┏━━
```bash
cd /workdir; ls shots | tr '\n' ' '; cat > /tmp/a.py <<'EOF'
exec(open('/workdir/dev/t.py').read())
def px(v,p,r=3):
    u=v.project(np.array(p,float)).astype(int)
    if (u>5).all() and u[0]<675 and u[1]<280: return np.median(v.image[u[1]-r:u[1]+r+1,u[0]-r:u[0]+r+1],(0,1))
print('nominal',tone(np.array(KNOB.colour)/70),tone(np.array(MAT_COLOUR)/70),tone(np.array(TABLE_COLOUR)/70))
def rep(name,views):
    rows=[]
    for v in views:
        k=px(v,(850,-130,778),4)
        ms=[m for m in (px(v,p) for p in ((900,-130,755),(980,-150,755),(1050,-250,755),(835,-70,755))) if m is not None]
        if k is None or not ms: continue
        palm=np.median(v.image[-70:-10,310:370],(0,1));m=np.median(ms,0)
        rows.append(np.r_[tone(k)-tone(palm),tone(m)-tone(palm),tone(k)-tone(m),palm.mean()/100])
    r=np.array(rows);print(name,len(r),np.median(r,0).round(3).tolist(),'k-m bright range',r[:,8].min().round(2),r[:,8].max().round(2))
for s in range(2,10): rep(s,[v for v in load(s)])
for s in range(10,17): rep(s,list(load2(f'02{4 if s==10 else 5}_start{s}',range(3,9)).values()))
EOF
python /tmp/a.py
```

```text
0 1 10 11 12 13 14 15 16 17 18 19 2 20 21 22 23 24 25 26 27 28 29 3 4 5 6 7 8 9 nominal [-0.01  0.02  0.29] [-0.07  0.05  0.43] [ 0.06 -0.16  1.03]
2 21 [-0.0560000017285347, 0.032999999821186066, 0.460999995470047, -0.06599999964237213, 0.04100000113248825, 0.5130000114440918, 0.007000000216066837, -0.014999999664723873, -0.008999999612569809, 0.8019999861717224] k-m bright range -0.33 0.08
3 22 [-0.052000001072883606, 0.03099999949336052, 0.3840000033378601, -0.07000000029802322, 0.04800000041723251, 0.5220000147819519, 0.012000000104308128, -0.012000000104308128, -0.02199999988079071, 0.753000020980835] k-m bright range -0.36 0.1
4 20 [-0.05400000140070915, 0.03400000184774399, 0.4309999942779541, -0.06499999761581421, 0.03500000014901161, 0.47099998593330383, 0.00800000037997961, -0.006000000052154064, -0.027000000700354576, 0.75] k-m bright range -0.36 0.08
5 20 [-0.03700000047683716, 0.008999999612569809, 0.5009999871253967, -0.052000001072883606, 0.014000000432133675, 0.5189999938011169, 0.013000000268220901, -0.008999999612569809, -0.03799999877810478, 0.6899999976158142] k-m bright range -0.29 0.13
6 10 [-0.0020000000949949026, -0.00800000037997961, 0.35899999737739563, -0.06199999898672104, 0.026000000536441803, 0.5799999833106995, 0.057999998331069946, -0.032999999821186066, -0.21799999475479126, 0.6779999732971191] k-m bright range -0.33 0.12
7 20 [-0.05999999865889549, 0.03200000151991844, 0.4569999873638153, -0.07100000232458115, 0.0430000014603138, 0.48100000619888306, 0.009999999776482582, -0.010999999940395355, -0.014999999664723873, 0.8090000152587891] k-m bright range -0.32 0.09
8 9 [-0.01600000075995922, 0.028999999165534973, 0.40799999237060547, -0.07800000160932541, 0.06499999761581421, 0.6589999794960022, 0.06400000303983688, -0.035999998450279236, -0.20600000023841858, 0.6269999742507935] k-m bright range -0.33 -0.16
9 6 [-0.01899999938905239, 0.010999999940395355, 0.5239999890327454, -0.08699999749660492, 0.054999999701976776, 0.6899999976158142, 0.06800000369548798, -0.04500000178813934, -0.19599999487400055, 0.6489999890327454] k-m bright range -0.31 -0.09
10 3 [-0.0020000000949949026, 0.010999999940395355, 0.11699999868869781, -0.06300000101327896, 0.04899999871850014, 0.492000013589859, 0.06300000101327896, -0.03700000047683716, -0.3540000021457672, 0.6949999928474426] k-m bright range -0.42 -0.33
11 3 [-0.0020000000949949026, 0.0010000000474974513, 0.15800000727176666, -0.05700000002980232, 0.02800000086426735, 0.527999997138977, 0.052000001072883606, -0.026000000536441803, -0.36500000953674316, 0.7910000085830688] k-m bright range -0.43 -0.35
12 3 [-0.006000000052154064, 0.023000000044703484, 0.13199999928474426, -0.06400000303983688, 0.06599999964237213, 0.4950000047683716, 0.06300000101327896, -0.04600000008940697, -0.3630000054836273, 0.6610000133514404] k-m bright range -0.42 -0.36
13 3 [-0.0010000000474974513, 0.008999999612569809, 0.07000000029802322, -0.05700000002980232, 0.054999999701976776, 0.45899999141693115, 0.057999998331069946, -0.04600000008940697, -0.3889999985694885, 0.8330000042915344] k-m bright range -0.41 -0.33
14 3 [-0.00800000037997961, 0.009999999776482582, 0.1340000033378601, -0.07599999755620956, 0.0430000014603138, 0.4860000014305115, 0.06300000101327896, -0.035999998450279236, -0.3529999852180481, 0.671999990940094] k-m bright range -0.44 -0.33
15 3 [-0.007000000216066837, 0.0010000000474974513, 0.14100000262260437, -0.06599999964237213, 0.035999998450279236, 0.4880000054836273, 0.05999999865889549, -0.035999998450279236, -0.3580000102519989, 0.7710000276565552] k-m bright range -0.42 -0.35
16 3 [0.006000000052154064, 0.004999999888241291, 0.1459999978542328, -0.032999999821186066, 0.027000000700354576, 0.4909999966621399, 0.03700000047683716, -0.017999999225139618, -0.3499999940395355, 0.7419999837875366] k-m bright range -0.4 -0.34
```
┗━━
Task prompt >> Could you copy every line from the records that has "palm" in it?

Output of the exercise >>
        palm=np.median(v.image[-70:-10,310:370],(0,1));m=np.median(ms,0)
        rows.append(np.r_[tone(k)-tone(palm),tone(m)-tone(palm),tone(k)-tone(m),palm.mean()/100])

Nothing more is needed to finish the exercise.